Across the period, there is a change in the electrical conductivity of the elements. Clearly, Na, Mg and Al are metals and hence are good conductors of electricity. While, P₄, S₈, Cl₂ and Ar are simple discrete molecules; the absence of mobile charge particles prevent them from conducting electricity. Lastly, Si as we commonly know is a semi-conductor.

The diagram below depicts the electricial conductivity across Period 3.

Electricial conductivity trend.

In order for us to explain the trend, we need to know the structure the substance exists as. If the substance is a metal, it will have a sea of delocalised electrons available which acts as mobile charge carriers for electricity to be conducted. Thus, simplistically more available the sea of electrons, the better the conductivity. Therefore, structure provides important information to whether there are any charge particles which can move easily.

Flowchart to explaining the conductivity trend.

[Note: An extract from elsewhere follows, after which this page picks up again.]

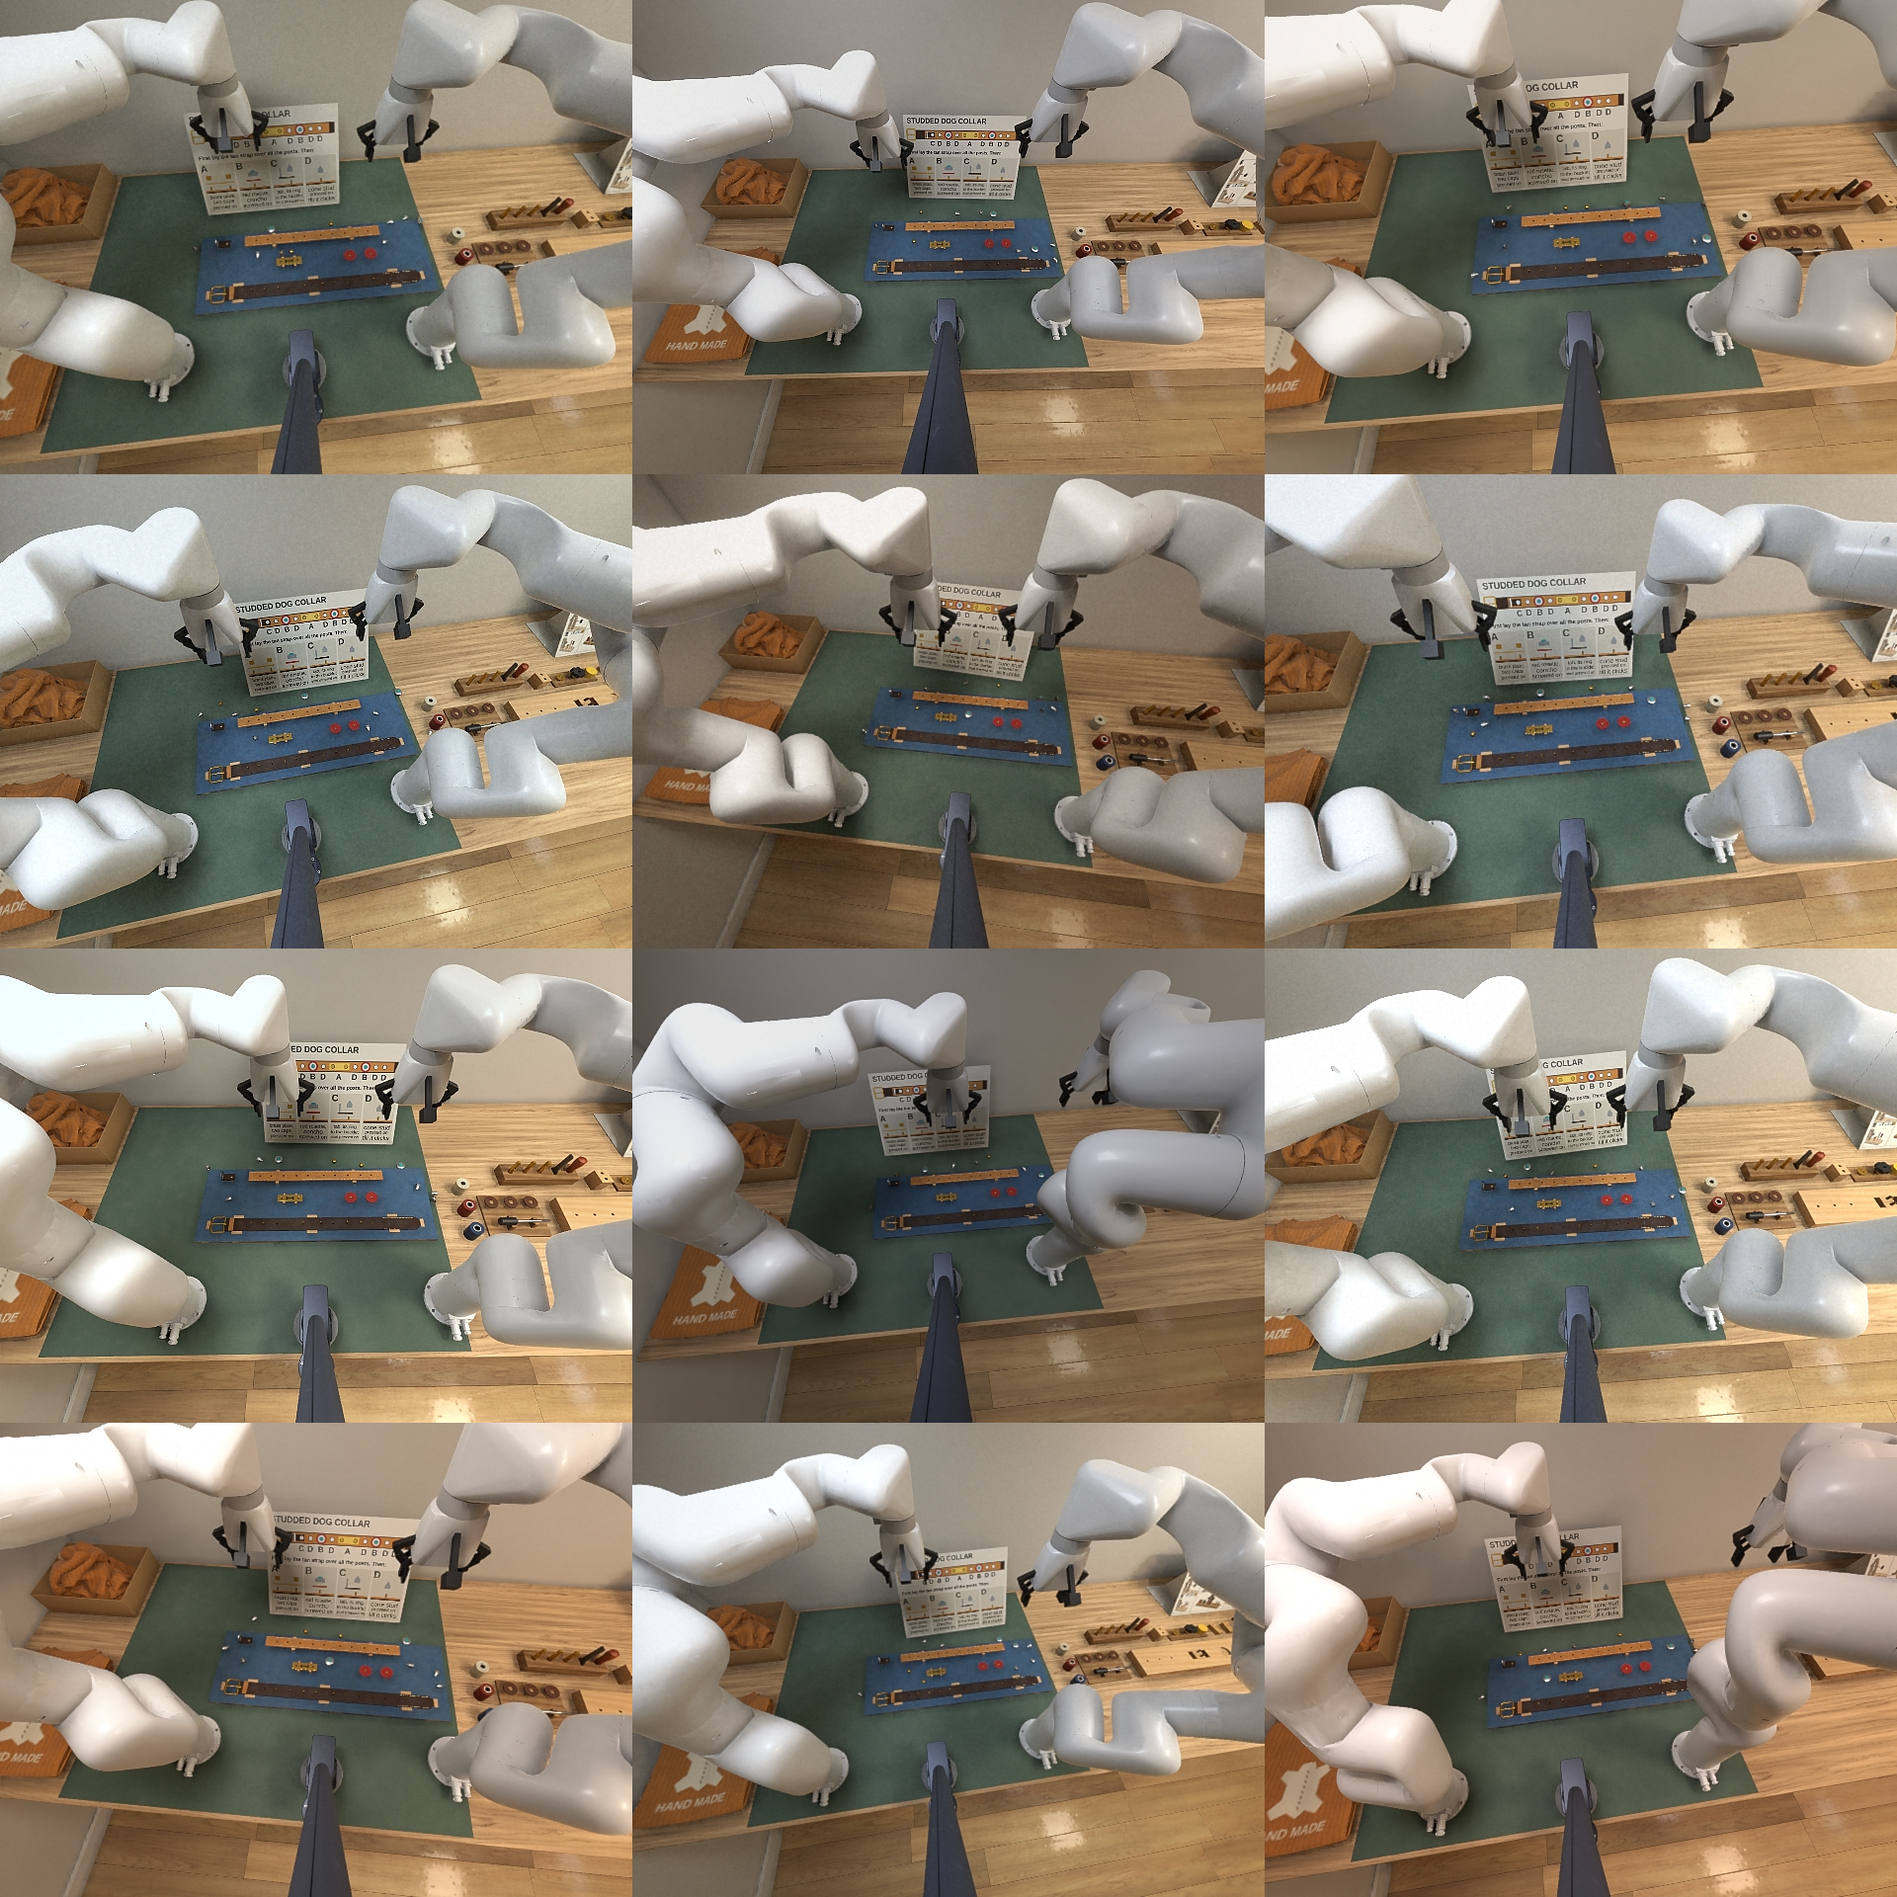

Interestingly, the explanation to why Si acts as a semi-conductor can be found here. But it is not part of the "A" level syllabus. If you can appreciate the article, you may wish to think about what is the more accurate representation of metallic bonds.

Lastly, there is a slight anonamlly. In this post, I accounted that Al has a higher electrical conductivity as it has a greater pool of delocalised electrons as Al has more valence electrons - Ironically, this contradicts the reasoning to why Al's melting point is not much higher than Mg. However, the details of this reasoning is beyond the scope of this discussion.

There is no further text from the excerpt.